The Tatas set up steel and cotton industries and the Petits set up factories in Bombay. They formed the backbone of new Indian industry.
The Swadeshi Movement was instructing Indians to boycott British goods and buy Indian industries.
This national movement was propagating self-sufficiency since 1905 and invoking the cry for indigenous products and resisting British rule.
Following World War I, Britain's economic strength declined and Indian industries thrived.
War pulled Britain's economy tight, and its hold over India loosened. Indian manufacturing grew, particularly during the two wars.
Indian economic independence continued to be constricted by colonial controls.
Tariffs and currency controls by Britain's policy limited India from ever growing to become non-competitive with Britain.
Post-WWI industrialization marked the turning point, and thus the stage was set for the post-independence industrialization spurt in India.
Early Indian Entrepreneurs
There were entrepreneurs who were able to survive Indians due to British dominance.
Visionary Indians overcame colonial constraints to create industries at a personal sacrifice that was huge.
Dwarkanath Tagore (Bengal) and Tata (Bombay) invested in industry.
Tagore went into shipping and coal, and J.N. Tata started the Tata Group with textiles followed by steel (Tata Steel, 1907).
Seth Hukumchand (Calcutta, 1917) established the first Indian jute mill.
His mill shattered British monopoly over jute, demonstrating Indians were capable of competing in mass industry.
Indian industrial development was stifled by British policy, with most profits going to Britain.
Competition from British companies, excessive taxation, and limited access to capital limited these pioneers' achievements.
These entrepreneurs were rebels of Indian determination, setting the stage for upcoming industrial giants following independence.
The Struggle of the Worker
The employees were rural-born, but work was scarce to find.
The migrants were unskilled and had a surplus of labor in cities like Bombay and Calcutta.
Middlemen (jobbers) were hired by most industries to procure workers.
The jobbers were casual but omnipotent workers who preferred relatives or demanded bribes.
There was cutthroat competition, and the workers bribed jobbers for jobs.
There were not many jobs available, and the workers took bribes for even low-quality, irregular work.

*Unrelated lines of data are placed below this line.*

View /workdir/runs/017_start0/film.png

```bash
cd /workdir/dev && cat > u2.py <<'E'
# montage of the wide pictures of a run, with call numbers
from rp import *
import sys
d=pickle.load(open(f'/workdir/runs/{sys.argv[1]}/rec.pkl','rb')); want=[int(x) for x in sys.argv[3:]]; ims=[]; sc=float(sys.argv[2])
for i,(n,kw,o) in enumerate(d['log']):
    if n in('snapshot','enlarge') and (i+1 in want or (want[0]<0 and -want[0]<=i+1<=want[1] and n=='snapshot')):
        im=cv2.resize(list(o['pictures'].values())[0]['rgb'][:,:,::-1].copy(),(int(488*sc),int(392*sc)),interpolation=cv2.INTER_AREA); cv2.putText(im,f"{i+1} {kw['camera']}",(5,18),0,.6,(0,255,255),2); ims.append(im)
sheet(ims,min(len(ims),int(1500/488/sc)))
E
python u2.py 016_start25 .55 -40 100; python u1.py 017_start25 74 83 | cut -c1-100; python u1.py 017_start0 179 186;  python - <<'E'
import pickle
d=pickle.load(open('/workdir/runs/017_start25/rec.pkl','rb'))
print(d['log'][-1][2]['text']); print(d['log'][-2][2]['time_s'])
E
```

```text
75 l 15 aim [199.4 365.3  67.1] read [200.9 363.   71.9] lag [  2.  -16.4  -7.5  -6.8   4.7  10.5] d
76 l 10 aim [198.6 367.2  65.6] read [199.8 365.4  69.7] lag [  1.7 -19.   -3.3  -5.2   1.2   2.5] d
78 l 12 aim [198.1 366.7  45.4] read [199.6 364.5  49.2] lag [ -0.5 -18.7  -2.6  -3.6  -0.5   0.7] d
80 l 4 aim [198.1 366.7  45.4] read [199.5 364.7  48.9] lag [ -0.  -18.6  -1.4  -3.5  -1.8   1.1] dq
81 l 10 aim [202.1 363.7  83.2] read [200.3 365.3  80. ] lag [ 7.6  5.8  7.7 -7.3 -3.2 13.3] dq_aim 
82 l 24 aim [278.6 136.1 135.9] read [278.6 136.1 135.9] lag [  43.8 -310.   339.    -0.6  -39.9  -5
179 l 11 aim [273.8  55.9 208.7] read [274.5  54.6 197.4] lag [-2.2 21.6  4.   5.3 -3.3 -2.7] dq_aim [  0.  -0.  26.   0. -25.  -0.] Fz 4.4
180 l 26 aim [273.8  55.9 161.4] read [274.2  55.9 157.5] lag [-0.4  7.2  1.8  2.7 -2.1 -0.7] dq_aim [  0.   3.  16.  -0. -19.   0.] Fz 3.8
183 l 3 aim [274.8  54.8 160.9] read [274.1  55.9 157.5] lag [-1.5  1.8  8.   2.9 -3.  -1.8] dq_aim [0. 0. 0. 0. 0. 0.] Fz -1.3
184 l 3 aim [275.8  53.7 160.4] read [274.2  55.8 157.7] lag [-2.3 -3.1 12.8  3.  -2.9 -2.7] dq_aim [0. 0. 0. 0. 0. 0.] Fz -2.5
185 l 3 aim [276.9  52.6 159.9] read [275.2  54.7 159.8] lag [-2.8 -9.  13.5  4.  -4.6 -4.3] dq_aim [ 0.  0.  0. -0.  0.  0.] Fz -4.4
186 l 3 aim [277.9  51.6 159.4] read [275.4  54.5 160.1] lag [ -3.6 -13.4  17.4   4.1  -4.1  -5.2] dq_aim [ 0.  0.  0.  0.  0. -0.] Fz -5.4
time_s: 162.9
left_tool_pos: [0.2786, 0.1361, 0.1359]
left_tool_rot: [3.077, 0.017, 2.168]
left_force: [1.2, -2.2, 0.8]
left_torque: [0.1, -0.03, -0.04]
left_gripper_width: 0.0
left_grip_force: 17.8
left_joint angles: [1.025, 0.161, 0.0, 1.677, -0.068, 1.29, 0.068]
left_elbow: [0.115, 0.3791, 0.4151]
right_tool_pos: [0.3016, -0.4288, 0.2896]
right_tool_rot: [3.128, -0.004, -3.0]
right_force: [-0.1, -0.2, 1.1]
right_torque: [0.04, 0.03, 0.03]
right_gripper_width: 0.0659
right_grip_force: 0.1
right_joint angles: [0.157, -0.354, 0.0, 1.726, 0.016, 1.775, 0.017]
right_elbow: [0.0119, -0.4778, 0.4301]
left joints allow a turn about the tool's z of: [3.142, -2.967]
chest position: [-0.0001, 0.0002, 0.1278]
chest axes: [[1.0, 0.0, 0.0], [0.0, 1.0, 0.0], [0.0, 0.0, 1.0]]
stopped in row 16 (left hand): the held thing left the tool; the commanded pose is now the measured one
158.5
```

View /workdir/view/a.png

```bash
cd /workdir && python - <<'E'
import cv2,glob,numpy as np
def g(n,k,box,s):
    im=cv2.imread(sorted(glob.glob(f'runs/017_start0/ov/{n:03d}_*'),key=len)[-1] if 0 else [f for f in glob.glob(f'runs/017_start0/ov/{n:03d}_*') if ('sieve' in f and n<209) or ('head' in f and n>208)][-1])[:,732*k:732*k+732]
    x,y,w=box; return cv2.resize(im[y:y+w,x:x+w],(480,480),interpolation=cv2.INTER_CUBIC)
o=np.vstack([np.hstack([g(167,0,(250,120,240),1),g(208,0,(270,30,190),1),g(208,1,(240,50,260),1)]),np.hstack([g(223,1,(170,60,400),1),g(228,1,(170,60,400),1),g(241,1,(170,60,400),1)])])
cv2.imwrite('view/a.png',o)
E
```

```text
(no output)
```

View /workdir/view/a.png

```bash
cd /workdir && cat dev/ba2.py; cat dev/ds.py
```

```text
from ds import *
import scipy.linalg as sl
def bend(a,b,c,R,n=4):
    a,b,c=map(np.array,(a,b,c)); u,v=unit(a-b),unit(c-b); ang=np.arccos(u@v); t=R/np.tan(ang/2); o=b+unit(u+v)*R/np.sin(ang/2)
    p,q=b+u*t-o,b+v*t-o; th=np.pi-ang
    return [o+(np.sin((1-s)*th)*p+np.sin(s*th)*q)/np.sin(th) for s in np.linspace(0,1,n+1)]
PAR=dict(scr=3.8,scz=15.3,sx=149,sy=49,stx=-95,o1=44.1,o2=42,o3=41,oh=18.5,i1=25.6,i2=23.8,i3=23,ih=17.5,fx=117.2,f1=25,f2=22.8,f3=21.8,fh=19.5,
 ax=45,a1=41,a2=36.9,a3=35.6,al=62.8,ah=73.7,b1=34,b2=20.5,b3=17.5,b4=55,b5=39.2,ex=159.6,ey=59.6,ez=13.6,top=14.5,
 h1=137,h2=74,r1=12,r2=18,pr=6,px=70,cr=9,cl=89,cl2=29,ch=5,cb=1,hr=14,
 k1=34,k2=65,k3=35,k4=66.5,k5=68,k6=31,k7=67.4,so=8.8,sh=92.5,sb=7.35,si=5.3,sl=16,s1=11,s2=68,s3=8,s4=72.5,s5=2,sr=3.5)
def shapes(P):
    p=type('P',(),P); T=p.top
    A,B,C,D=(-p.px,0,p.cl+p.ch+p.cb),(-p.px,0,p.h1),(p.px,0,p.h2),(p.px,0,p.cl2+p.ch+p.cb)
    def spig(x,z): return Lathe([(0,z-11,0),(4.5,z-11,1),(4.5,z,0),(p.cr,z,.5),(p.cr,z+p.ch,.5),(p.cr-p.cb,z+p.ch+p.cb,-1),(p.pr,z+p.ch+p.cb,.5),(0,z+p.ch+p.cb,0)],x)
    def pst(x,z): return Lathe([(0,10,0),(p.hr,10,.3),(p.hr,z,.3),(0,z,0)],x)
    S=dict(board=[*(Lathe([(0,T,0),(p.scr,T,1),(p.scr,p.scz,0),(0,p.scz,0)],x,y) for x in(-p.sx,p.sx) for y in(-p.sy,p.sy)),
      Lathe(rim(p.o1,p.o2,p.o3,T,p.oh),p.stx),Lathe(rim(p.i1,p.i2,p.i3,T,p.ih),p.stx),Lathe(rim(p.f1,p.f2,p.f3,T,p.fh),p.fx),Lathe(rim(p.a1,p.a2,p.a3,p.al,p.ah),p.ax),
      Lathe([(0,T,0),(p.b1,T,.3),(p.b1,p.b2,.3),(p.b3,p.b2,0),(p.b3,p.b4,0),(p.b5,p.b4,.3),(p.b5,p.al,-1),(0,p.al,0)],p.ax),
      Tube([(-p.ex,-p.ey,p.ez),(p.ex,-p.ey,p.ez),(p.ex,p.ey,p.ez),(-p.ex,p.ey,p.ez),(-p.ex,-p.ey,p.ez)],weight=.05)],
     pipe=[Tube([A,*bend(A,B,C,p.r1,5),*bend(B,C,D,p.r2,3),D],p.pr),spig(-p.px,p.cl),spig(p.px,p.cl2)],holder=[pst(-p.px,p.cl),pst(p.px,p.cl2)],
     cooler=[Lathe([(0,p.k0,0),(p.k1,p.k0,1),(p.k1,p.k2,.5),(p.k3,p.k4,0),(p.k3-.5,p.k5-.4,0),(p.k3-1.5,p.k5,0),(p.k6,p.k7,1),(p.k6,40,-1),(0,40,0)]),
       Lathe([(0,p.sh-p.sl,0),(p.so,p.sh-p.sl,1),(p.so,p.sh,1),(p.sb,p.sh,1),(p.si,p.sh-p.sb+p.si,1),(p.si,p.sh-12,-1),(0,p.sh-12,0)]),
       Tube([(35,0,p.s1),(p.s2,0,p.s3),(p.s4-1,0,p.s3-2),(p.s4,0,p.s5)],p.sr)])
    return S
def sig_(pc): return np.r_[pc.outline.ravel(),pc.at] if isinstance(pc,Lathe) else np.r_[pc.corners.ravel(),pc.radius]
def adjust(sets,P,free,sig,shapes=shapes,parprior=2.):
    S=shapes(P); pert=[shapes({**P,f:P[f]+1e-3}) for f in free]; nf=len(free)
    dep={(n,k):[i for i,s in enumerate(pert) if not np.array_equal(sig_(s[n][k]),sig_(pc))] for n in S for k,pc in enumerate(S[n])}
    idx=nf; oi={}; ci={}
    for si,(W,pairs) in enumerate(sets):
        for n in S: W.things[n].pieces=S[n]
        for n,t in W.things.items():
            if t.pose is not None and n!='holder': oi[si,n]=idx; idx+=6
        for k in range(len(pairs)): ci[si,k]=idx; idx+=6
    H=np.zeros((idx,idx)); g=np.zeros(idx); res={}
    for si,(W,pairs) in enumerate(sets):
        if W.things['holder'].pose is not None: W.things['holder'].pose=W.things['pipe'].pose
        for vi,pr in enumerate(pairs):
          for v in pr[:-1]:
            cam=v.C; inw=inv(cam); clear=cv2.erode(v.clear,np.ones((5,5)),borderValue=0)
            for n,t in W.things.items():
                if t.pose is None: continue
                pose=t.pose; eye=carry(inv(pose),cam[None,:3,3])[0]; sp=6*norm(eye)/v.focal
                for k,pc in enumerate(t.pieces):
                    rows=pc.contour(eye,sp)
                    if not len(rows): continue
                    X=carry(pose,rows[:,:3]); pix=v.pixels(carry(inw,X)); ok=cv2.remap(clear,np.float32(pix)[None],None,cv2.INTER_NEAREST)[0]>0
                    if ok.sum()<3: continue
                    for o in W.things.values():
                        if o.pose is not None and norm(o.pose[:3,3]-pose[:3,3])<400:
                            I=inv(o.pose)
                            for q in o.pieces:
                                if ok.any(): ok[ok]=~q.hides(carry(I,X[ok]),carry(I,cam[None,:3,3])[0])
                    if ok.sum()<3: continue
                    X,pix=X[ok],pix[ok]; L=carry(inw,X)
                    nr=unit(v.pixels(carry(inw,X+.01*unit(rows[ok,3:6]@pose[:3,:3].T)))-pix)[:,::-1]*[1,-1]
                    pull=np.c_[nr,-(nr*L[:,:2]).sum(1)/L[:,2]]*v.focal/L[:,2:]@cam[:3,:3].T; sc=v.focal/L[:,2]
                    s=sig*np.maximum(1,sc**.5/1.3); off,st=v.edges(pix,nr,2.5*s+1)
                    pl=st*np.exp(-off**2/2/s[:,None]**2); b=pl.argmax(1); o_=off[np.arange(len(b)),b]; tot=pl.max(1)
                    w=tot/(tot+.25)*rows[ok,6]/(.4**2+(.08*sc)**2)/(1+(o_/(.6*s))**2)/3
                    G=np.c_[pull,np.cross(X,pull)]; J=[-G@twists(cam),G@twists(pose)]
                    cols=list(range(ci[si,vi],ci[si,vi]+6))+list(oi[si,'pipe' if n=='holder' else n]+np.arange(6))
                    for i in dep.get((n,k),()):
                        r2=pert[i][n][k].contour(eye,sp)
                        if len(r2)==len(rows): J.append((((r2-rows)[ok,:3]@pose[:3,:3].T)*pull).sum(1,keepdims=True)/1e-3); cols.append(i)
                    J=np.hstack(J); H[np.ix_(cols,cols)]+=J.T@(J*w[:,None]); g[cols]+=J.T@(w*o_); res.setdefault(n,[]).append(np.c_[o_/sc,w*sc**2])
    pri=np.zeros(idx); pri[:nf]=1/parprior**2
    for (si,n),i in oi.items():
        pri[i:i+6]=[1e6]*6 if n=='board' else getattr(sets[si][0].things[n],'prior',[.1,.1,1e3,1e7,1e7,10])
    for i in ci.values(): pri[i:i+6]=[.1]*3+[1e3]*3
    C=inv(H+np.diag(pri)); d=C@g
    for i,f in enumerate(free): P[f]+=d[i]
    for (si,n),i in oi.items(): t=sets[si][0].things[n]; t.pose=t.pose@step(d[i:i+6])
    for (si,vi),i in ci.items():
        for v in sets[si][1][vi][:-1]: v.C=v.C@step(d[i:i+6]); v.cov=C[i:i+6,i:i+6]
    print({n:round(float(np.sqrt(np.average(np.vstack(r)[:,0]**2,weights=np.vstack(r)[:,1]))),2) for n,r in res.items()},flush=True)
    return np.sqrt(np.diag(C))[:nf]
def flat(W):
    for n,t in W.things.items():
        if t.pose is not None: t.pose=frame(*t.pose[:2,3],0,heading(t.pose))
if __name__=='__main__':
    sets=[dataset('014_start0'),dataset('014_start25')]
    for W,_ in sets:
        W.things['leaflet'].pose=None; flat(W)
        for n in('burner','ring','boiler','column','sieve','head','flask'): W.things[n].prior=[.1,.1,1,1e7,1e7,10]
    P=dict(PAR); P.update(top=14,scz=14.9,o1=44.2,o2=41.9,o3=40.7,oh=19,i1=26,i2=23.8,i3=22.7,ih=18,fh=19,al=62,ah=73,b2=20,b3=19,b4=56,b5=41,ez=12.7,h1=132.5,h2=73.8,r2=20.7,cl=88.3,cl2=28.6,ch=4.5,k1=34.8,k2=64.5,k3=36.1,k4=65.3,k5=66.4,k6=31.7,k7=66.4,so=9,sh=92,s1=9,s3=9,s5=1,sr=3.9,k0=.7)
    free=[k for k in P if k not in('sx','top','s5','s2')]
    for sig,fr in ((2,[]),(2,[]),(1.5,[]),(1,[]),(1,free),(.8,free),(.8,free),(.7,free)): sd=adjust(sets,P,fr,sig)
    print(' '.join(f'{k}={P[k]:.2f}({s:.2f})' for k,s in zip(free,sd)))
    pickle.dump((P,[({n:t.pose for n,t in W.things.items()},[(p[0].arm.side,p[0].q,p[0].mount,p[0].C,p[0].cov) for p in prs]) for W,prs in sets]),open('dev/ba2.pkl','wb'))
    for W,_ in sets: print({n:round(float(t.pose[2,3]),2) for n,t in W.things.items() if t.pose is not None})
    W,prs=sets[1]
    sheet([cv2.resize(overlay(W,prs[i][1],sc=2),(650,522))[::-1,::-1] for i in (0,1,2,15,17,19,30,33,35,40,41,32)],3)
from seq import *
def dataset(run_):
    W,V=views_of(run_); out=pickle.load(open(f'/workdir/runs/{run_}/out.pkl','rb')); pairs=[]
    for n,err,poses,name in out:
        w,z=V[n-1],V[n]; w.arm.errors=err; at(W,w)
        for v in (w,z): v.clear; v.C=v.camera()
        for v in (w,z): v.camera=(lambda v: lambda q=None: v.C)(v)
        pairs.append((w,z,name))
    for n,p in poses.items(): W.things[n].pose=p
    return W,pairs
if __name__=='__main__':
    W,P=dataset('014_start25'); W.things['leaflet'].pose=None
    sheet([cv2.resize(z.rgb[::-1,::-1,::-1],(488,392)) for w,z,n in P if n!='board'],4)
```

Housing was poor with dozens living in overcrowded houses and irregular wages.
Slums had dozens in one room, and irregular work made families susceptible to hunger.
And so, with industrial progress, the workers faced grim hardships.
Industrialisation gave jobs but no protection, as a result of the first world phenomenon of factory life.
Jobbers exercised enormous powers and dominated early Indian labor relations in industrial cities.
Continuity of Handloom and Small-Scale Industries
As the factories prospered, small-scale industries also thrived.
Nothing was lost to the factories; rural artisans managed to survive during industrialization.
Most craftsmen managed to survive by improving handloom weaving.
Weavers introduced new looms, designs, or colors to keep up with changing tastes, reviving their art.
Coarser and finer hand-spun cloth persisted.
Aristocrats subsidized fine cloth (sarees), and rural poor subsidized coarse apparel, keeping handlooms active.
Artisans could compete with large industries with technological advancements.
Low-capital technology like fly-shuttle looms enhanced efficiency without the need for factory-scale investment.
This confirmed the coexistence of small-scale industries and factory industries in India.
It was different from Britain, where handlooms were about to become extinct, but the diversified market in India kept small-scale production afloat to survive.
This survival is reflective of the complex industrial trajectory that India took and even today has the combination of tradition and modernity.